Date: February 12, 2024

Speaker: Pablo Soberon (CUNY)

Title: Envy-free distributions in high dimensions 

Abstract: In fair partition results, we aim to distribute resources among several competing players.  One family of problems, known as mass partition problems, studies scenarios where we can guarantee that every player agrees that the value of each part is the same.  Another type of results are envy-free partitions, in which each player agrees that they received the best part according to their subjective preferences.  Envy-free partitions are well studied in dimension 1, and often allow us to satisfy more players than those in mass partition results.  In this talk, we discuss common generalizations to both types of results.  We focus on partitions in R^2 with few lines, and partitions in R^d into convex parts. 

Date: February 5, 2024

Speaker: Peter Winkler (Dartmouth)

Title: Sets that Support a Joint Distribution 

Abstract: Given a closed set on the plane and two probability distributions on the real line, when are there random variables with the given distributions whose joint distribution is supported by the given set?


We consider both discrete and continuous distributions; in the latter case, the problem is equivalent to asking which sets in the unit square can support a permuton, i.e., a Borel distribution on the unit square with uniform marginals.


Joint work with Chris Coscia and Martin Tassy.

Date: January 29, 2024

Speaker: Ron Peled (Tel Aviv/IAS)

Title: Minimal cuts in the Z^D lattice with random capacities 

Abstract: Endow the edges of the Z^D lattice with independent and identically distributed random capacities (e.g., uniformly distributed on [a,b] for some b>a>0).
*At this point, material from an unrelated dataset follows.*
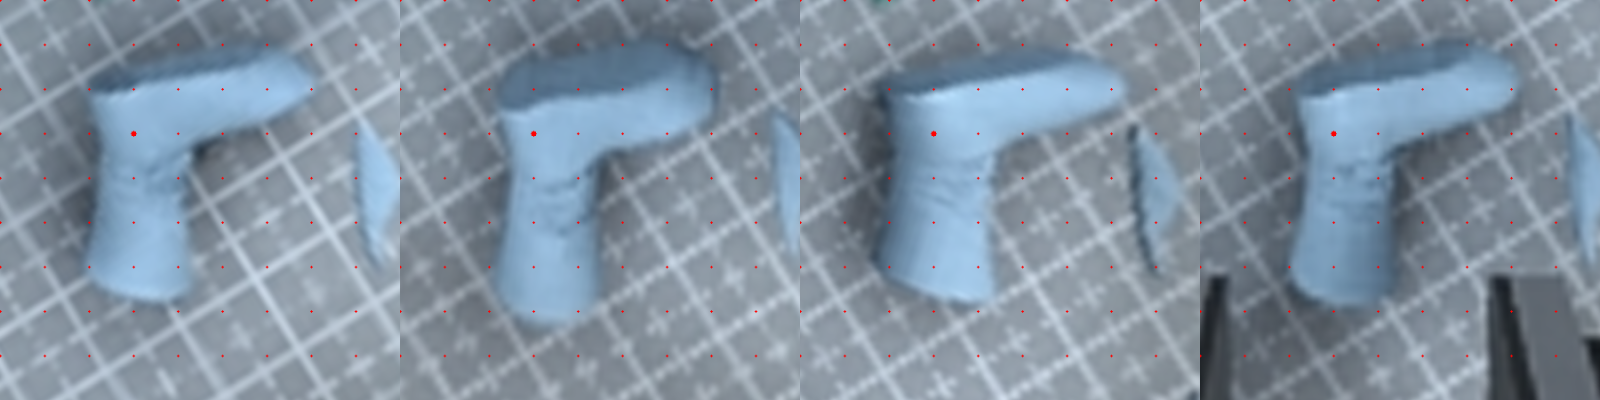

We wish to study the minimal cuts in the resulting network. Our focus is on the following setup: Consider the cube {-L,..., L}^D and the minimal cut separating the "upper" and "lower" halves of the boundary of the cube. How flat is this cut?

It is believed that the minimal cut is (power-law) rough in dimensions D=2,3 and flat in dimensions D>=6, and that it undergoes a roughening phase transition in dimension D=4 as the capacity distribution becomes more spread out. The case of dimension D=5 is more subtle. We discuss these predictions as well as rigorous results, and further mention rigorous results on related models of minimal surfaces in random environment.

The above combinatorial problem is further motivated by relations with first-passage percolation and disordered statistical physics models.

 

Based on joint works with Michal Bassan and Shoni Gilboa and with Barbara Dembin, Dor Elboim and Daniel Hadas.